Business

Treasury in tight corner as State ends hiring freeze in parastatals

Friday, February 18th, 2022 06:00 | By
Treasury Cabinet Secretary Ukur Yatani at a past event. PHOTO/File

Herald Aloo

A decision by the government to lift a five-year hiring freeze in parastatals may have come as a godsend to thousands of jobless Kenyans still smarting from hard economic times caused by the Covid-19 pandemic.

The action, however, is likely to compromise the country’s struggle to reduce a bloated wage bill and puts National Treasury in a tight spot, especially on execution of loan agreements with International Monetary Fund (IMF).

A circular issued by the Head of Public Service Joseph Kinyua gives government-owned firms a greenlight to hire without seeking consent of the Executive office of the president, ending a five-year freeze that led to 9.1 per cent workforce reduction in State-owned firms.

“State corporations with approved human resource instruments will henceforth be exempted from the requirements of the circular of 28th July 2017 and can therefore recruit staff, including replacement of staff in line with State Corporations Advisory Committee approved staff establishment,” the notice dated February 7, 2022 said.

Parliamentary approval

This, plus the Sh2.5 billion parliamentary approval to the Ministry of Education to recruit additional 5,000 teachers in the next financial year, opens the door for increased wage bills in the public sector and a possible debt trap.

The two actions by the government come as a dilemma to the Treasury which accepted IMF $2.34 billion bailout on condition that the country downsizes the public service, slash salaries and allowance, and tame rife corruption as part of its commitment to reduce the wage bill to gross domestic product (GDP) ratio by about 0.5 percentage points by 2024.

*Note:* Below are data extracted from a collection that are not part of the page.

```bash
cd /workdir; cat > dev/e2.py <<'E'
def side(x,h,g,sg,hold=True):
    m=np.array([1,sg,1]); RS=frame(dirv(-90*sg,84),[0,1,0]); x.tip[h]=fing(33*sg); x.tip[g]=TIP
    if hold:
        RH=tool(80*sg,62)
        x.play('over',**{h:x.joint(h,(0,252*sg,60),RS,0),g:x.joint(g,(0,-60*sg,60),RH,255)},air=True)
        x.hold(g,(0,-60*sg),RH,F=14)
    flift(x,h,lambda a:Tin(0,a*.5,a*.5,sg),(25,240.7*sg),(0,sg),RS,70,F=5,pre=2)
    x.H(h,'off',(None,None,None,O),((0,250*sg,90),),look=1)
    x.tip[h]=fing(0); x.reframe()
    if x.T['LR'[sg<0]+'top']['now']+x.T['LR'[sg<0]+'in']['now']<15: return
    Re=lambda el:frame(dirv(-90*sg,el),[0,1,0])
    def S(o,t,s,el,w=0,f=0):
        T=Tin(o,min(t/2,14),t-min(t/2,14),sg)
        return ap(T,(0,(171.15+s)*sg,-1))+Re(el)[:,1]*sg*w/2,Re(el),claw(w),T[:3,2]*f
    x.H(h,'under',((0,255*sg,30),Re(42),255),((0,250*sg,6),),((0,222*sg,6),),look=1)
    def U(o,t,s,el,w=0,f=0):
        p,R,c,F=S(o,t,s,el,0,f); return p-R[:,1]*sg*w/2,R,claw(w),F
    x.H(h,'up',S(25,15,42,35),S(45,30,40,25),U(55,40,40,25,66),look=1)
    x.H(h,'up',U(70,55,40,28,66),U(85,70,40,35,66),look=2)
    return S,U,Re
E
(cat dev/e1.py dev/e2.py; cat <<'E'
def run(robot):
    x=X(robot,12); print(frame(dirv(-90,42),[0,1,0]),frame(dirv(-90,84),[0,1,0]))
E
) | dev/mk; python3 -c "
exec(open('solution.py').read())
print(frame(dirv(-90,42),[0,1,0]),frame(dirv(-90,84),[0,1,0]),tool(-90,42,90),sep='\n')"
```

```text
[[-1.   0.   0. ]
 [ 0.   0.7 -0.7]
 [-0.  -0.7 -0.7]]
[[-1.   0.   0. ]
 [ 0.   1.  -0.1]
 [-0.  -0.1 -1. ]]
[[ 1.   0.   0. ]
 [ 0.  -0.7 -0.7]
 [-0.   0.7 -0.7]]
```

“This (wage bill reduction) will be accomplished through continued restraint in hiring and wage awards, including in the four-year wage agreement that will come into effect in 2021/22 financial year and by improved wage bill management,” IMF said in a statement.

In June 2021, Treasury suggested that it will review civil servants’ salaries and allowances in the undertaking of loan agreement which signalled that the government will work with lean numbers in 2022. This commitment has now taken an opposite direction, setting stage for the Sh3.7 trillion domestic debt to balloon farther.

Data from Salaries and Remuneration Commission (SRC) shows that wage bill has grown by about 34 per cent, from Sh615 billion in 2016 to Sh827 billion in 2020 with enticing allowance packages.

This comes amidst reduced revenue collection that has pushed the government to look for multilateral lenders, further bloating external debt which is expected to surpass Sh3.8 trillion by the next financial year. 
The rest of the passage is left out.